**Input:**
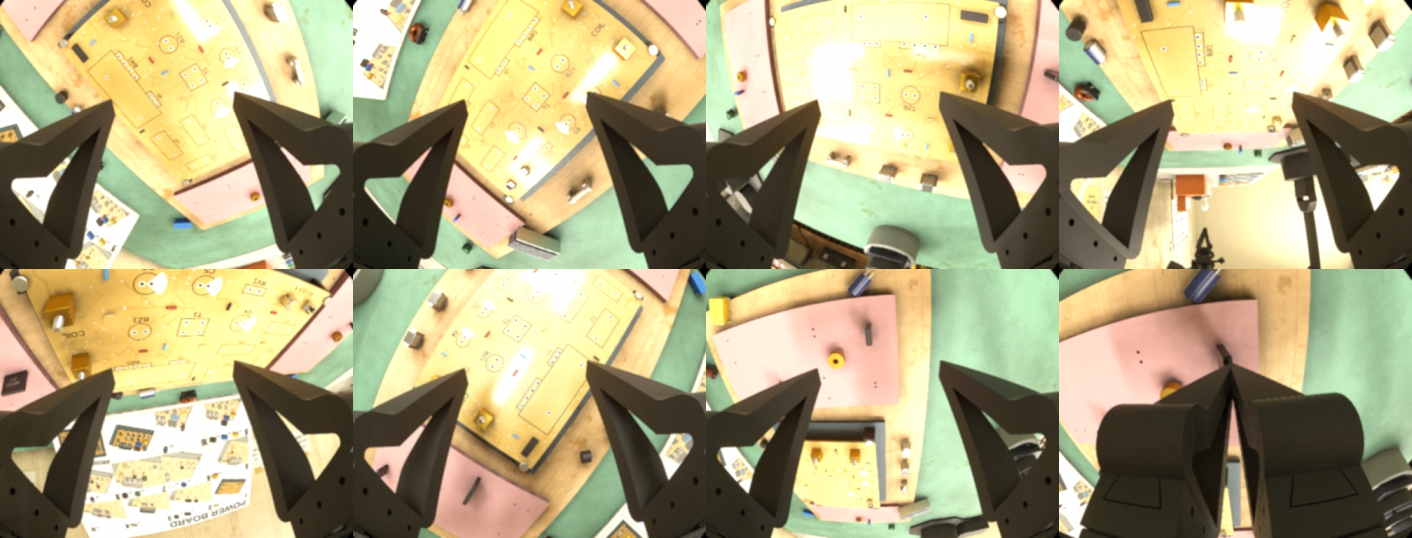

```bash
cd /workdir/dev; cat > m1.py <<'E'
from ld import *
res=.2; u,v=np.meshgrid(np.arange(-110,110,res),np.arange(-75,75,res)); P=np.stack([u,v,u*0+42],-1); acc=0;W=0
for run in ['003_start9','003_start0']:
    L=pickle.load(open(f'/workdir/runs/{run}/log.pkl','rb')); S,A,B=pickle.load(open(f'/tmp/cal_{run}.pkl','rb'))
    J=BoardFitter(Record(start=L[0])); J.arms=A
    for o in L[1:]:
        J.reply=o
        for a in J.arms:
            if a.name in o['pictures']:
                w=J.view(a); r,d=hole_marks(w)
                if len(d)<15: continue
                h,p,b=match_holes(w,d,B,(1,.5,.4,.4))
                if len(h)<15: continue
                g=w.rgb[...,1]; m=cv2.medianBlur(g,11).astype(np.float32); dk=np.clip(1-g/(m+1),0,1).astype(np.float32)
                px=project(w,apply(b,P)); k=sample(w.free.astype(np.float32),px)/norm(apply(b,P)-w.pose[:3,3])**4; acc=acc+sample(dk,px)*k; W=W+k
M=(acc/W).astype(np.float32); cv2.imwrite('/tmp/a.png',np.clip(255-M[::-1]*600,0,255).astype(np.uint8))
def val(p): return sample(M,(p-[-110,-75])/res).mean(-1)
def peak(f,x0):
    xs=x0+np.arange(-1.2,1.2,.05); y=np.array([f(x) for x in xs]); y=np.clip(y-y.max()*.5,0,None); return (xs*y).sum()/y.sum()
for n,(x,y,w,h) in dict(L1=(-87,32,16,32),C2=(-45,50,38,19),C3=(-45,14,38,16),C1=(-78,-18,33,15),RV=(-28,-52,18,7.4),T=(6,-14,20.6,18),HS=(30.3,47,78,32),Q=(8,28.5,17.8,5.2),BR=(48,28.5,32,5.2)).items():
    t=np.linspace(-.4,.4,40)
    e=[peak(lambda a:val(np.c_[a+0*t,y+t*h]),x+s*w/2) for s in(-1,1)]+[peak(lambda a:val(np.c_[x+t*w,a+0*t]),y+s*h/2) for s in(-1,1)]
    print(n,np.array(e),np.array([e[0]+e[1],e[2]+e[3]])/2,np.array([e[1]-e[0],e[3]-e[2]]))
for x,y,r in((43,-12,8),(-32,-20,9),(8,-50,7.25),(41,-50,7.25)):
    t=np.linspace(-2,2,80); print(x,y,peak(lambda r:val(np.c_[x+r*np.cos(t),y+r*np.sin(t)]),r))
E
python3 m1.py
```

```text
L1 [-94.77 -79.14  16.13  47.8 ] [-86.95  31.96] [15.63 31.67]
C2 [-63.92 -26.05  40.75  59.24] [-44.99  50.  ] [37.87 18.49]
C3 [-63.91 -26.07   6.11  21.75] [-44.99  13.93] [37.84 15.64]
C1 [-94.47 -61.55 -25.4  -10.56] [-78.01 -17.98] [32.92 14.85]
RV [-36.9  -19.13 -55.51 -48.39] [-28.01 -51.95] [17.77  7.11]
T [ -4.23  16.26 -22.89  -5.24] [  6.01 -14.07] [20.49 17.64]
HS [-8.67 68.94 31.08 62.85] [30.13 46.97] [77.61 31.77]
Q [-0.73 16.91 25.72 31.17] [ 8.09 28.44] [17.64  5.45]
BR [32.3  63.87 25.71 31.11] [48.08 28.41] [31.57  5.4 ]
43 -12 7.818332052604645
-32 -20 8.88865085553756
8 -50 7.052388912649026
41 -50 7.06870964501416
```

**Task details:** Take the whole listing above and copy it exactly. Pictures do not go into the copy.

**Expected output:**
```bash
cd /workdir/dev; cat > m1.py <<'E'
from ld import *
res=.2; u,v=np.meshgrid(np.arange(-110,110,res),np.arange(-75,75,res)); P=np.stack([u,v,u*0+42],-1); acc=0;W=0
for run in ['003_start9','003_start0']:
    L=pickle.load(open(f'/workdir/runs/{run}/log.pkl','rb')); S,A,B=pickle.load(open(f'/tmp/cal_{run}.pkl','rb'))
    J=BoardFitter(Record(start=L[0])); J.arms=A
    for o in L[1:]:
        J.reply=o
        for a in J.arms:
            if a.name in o['pictures']:
                w=J.view(a); r,d=hole_marks(w)
                if len(d)<15: continue
                h,p,b=match_holes(w,d,B,(1,.5,.4,.4))
                if len(h)<15: continue
                g=w.rgb[...,1]; m=cv2.medianBlur(g,11).astype(np.float32); dk=np.clip(1-g/(m+1),0,1).astype(np.float32)
                px=project(w,apply(b,P)); k=sample(w.free.astype(np.float32),px)/norm(apply(b,P)-w.pose[:3,3])**4; acc=acc+sample(dk,px)*k; W=W+k
M=(acc/W).astype(np.float32); cv2.imwrite('/tmp/a.png',np.clip(255-M[::-1]*600,0,255).astype(np.uint8))
def val(p): return sample(M,(p-[-110,-75])/res).mean(-1)
def peak(f,x0):
    xs=x0+np.arange(-1.2,1.2,.05); y=np.array([f(x) for x in xs]); y=np.clip(y-y.max()*.5,0,None); return (xs*y).sum()/y.sum()
for n,(x,y,w,h) in dict(L1=(-87,32,16,32),C2=(-45,50,38,19),C3=(-45,14,38,16),C1=(-78,-18,33,15),RV=(-28,-52,18,7.4),T=(6,-14,20.6,18),HS=(30.3,47,78,32),Q=(8,28.5,17.8,5.2),BR=(48,28.5,32,5.2)).items():
    t=np.linspace(-.4,.4,40)
    e=[peak(lambda a:val(np.c_[a+0*t,y+t*h]),x+s*w/2) for s in(-1,1)]+[peak(lambda a:val(np.c_[x+t*w,a+0*t]),y+s*h/2) for s in(-1,1)]
    print(n,np.array(e),np.array([e[0]+e[1],e[2]+e[3]])/2,np.array([e[1]-e[0],e[3]-e[2]]))
for x,y,r in((43,-12,8),(-32,-20,9),(8,-50,7.25),(41,-50,7.25)):
    t=np.linspace(-2,2,80); print(x,y,peak(lambda r:val(np.c_[x+r*np.cos(t),y+r*np.sin(t)]),r))
E
python3 m1.py
```

```text
L1 [-94.77 -79.14  16.13  47.8 ] [-86.95  31.96] [15.63 31.67]
C2 [-63.92 -26.05  40.75  59.24] [-44.99  50.  ] [37.87 18.49]
C3 [-63.91 -26.07   6.11  21.75] [-44.99  13.93] [37.84 15.64]
C1 [-94.47 -61.55 -25.4  -10.56] [-78.01 -17.98] [32.92 14.85]
RV [-36.9  -19.13 -55.51 -48.39] [-28.01 -51.95] [17.77  7.11]
T [ -4.23  16.26 -22.89  -5.24] [  6.01 -14.07] [20.49 17.64]
HS [-8.67 68.94 31.08 62.85] [30.13 46.97] [77.61 31.77]
Q [-0.73 16.91 25.72 31.17] [ 8.09 28.44] [17.64  5.45]
BR [32.3  63.87 25.71 31.11] [48.08 28.41] [31.57  5.4 ]
43 -12 7.818332052604645
-32 -20 8.88865085553756
8 -50 7.052388912649026
41 -50 7.06870964501416
```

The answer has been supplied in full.